Until recently, the same service was also available in Poland. But as of July 22, the morning after pill will no longer be available over the counter to Polish women.
Instead, women who need emergency contraception will have to visit a doctor and get a prescription.
What’s more, thanks to something called “conscience clause,” doctors can refuse to supply the medication if they feel it conflicts with their own personal values and religious beliefs.
Unsurprisingly, the move has left many Polish women feeling uneasy about their reproductive rights, while human rights advocates across the globe have expressed their concern that the change could result in unwanted pregnancies and put undue stress on rape survivors.
“We consider it as another blow to women’s rights, and will affect teenagers and those in remote rural areas, and will have a particularly catastrophic impact on rape survivors,” Draginja Nadazdin, director of Amnesty International in Poland, said in a statement.
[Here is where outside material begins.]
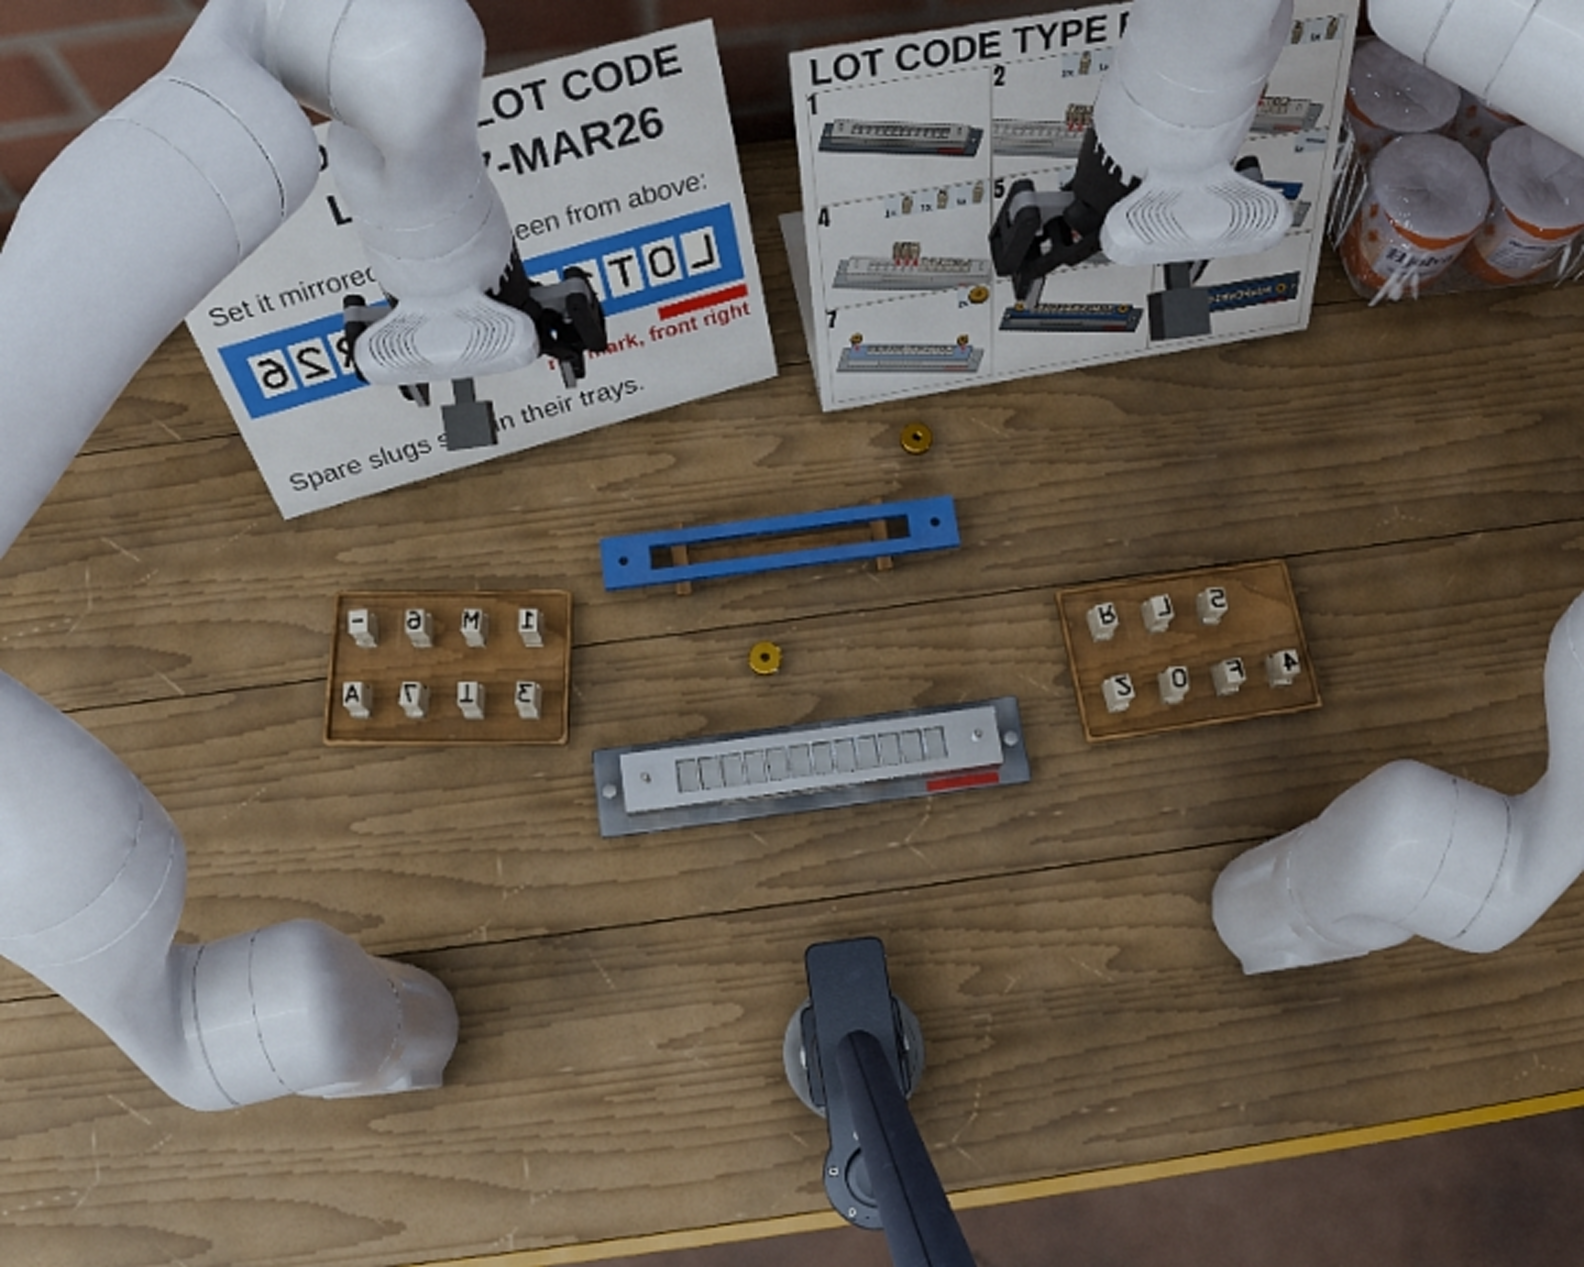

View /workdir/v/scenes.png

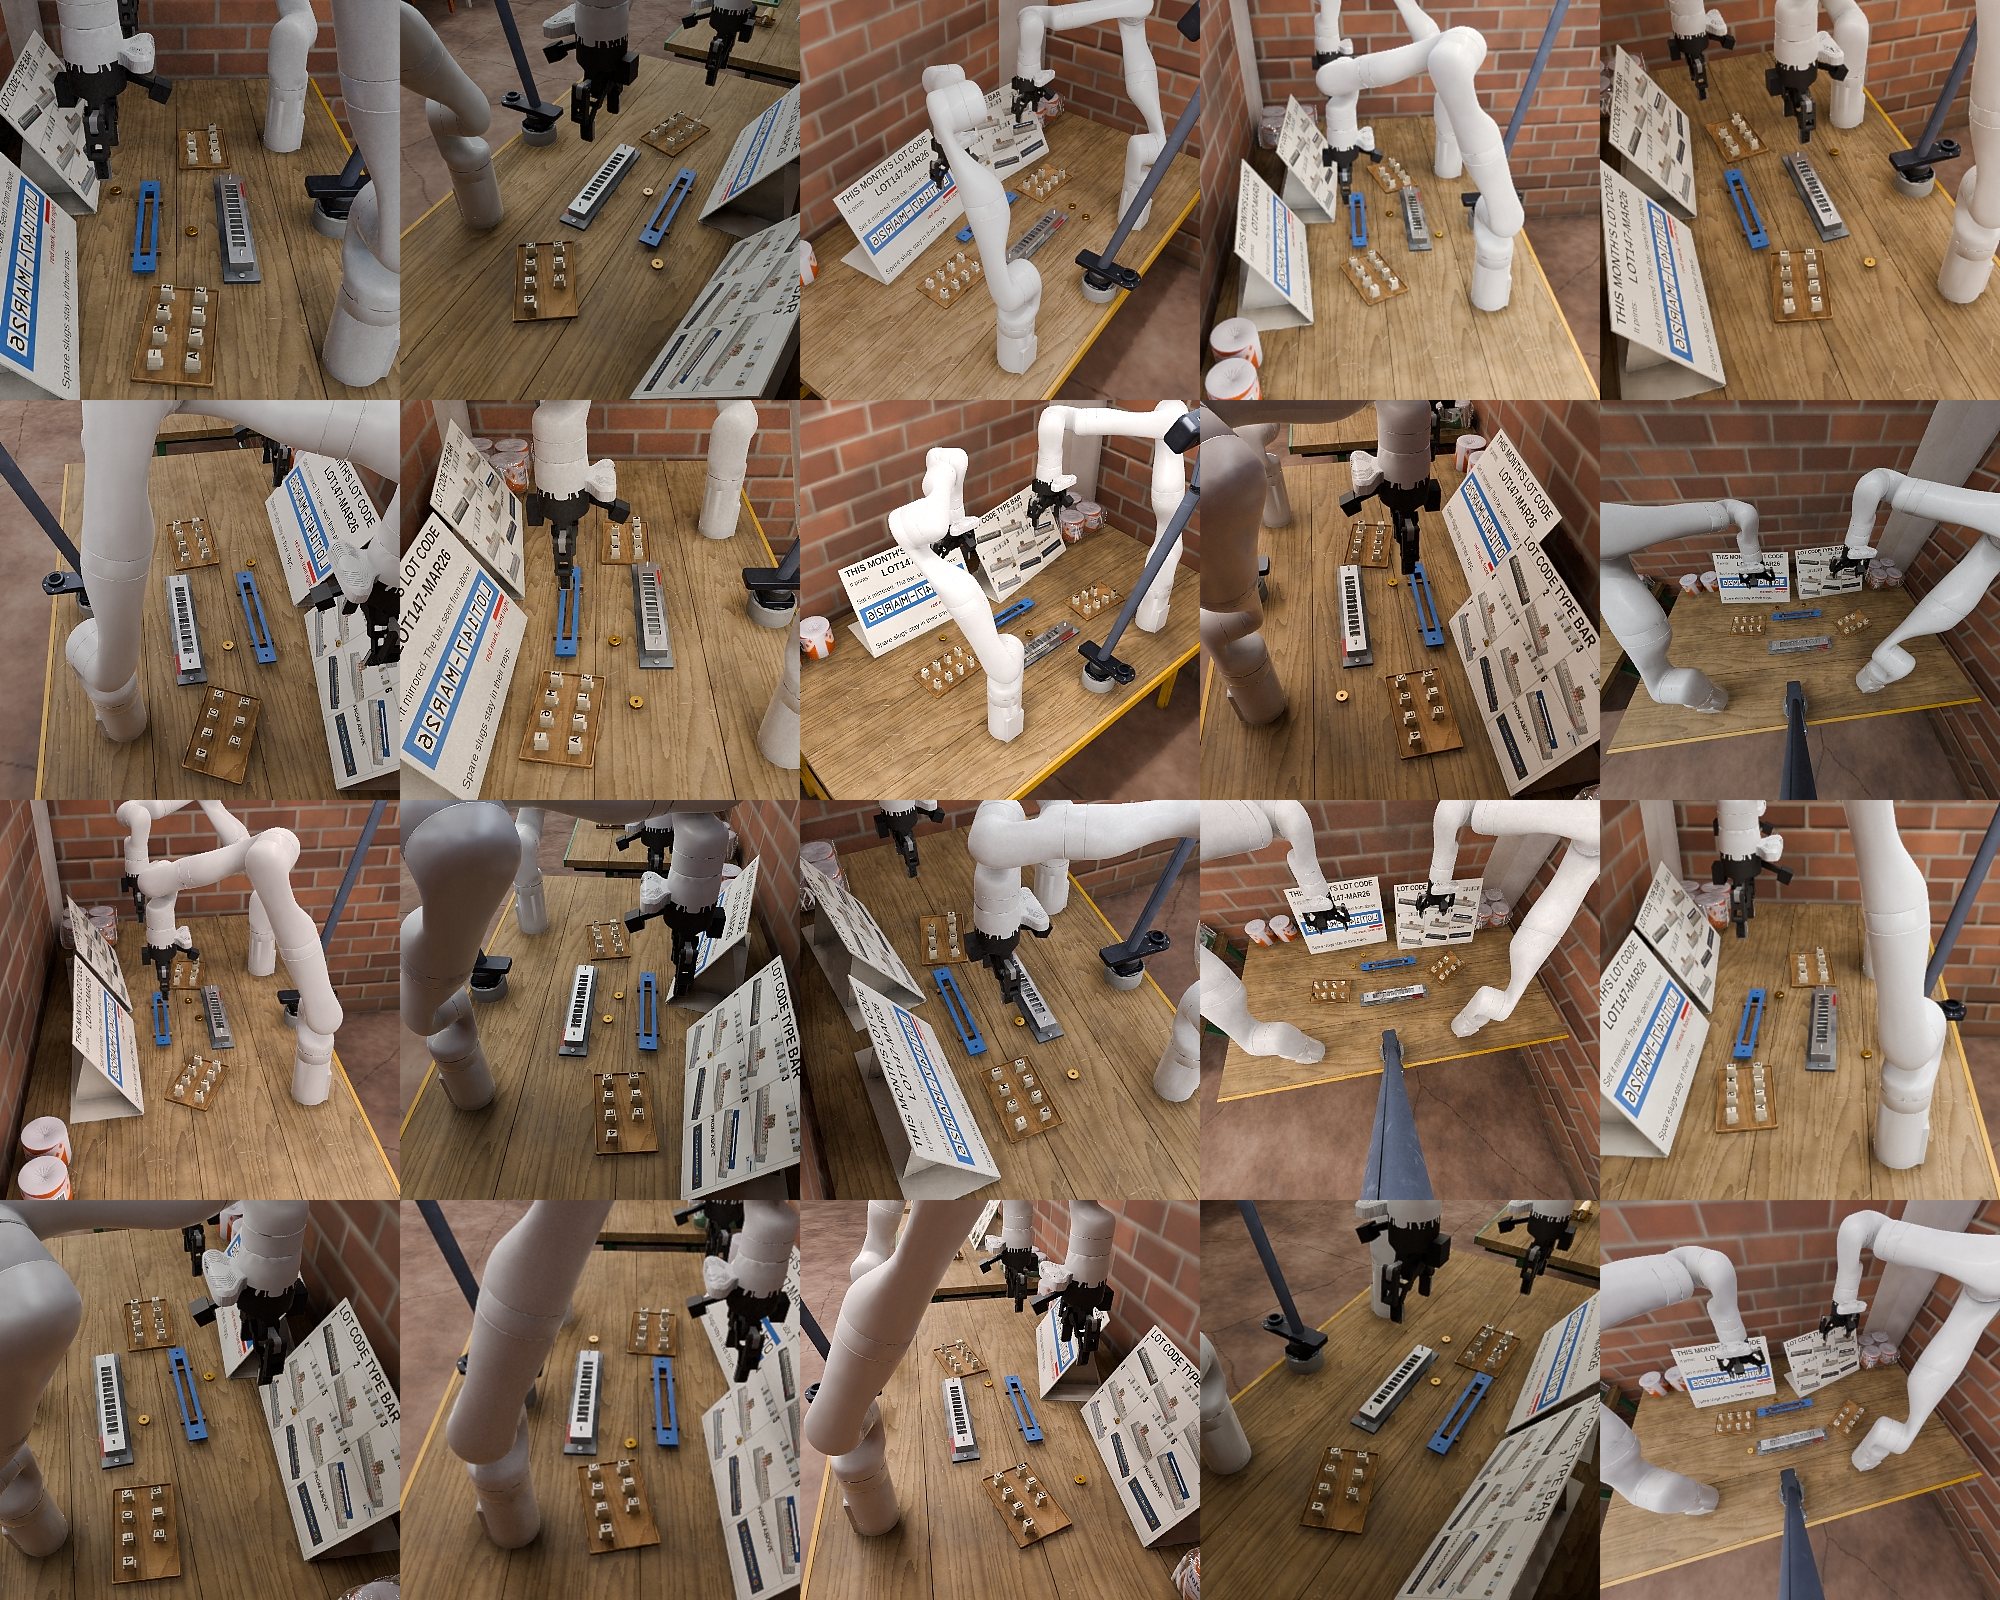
The Dutch liberal MEP, Sophie in ’t Veld, believes the new legislation is a violation of shared European values.
“The current populist national-conservative Polish government is enforcing a sexual counter-revolution against the health interests and wishes of Polish women and girls,” she said.
“Restricting access to the morning-after pill, combined with the right of doctors to refuse treatment based on religious grounds, will have far reaching consequences.”
Further critics of the move argue that doctor’s appointments could take too long to arrange and because the pill has to be taken as soon as possible after sex, this could therefore lead to unwanted pregnancies – even in the case of rape.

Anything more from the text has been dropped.